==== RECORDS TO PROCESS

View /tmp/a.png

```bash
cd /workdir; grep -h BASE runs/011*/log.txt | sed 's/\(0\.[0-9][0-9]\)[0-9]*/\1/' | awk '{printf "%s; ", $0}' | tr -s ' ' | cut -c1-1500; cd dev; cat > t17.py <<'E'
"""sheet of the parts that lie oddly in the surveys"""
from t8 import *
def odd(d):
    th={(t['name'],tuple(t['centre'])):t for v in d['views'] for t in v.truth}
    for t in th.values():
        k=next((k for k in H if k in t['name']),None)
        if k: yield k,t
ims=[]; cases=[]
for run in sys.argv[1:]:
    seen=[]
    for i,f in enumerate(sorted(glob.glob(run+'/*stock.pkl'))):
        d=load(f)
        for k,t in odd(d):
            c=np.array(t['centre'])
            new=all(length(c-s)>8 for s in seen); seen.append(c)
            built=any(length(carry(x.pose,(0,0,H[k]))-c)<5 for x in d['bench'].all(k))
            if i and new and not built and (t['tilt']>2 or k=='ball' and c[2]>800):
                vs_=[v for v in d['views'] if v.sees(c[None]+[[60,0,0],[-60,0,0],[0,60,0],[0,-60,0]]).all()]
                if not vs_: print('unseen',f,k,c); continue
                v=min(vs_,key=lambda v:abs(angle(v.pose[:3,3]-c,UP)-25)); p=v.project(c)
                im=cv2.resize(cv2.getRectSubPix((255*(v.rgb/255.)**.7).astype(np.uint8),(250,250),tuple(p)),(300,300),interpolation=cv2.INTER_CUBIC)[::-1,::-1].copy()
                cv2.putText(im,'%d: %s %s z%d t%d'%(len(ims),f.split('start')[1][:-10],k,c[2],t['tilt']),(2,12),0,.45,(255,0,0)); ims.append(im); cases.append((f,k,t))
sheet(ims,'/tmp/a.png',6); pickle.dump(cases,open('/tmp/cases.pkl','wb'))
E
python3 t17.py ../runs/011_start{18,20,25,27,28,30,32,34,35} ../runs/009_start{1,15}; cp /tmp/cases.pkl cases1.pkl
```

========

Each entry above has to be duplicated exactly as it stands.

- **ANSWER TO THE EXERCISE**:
View /tmp/a.png

```bash
cd /workdir; grep -h BASE runs/011*/log.txt | sed 's/\(0\.[0-9][0-9]\)[0-9]*/\1/' | awk '{printf "%s; ", $0}' | tr -s ' ' | cut -c1-1500; cd dev; cat > t17.py <<'E'
"""sheet of the parts that lie oddly in the surveys"""
from t8 import *
def odd(d):
    th={(t['name'],tuple(t['centre'])):t for v in d['views'] for t in v.truth}
    for t in th.values():
        k=next((k for k in H if k in t['name']),None)
        if k: yield k,t
ims=[]; cases=[]
for run in sys.argv[1:]:
    seen=[]
    for i,f in enumerate(sorted(glob.glob(run+'/*stock.pkl'))):
        d=load(f)
        for k,t in odd(d):
            c=np.array(t['centre'])
            new=all(length(c-s)>8 for s in seen); seen.append(c)
            built=any(length(carry(x.pose,(0,0,H[k]))-c)<5 for x in d['bench'].all(k))
            if i and new and not built and (t['tilt']>2 or k=='ball' and c[2]>800):
                vs_=[v for v in d['views'] if v.sees(c[None]+[[60,0,0],[-60,0,0],[0,60,0],[0,-60,0]]).all()]
                if not vs_: print('unseen',f,k,c); continue
                v=min(vs_,key=lambda v:abs(angle(v.pose[:3,3]-c,UP)-25)); p=v.project(c)
                im=cv2.resize(cv2.getRectSubPix((255*(v.rgb/255.)**.7).astype(np.uint8),(250,250),tuple(p)),(300,300),interpolation=cv2.INTER_CUBIC)[::-1,::-1].copy()
                cv2.putText(im,'%d: %s %s z%d t%d'%(len(ims),f.split('start')[1][:-10],k,c[2],t['tilt']),(2,12),0,.45,(255,0,0)); ims.append(im); cases.append((f,k,t))
sheet(ims,'/tmp/a.png',6); pickle.dump(cases,open('/tmp/cases.pkl','wb'))
E
python3 t17.py ../runs/011_start{18,20,25,27,28,30,32,34,35} ../runs/009_start{1,15}; cp /tmp/cases.pkl cases1.pkl
```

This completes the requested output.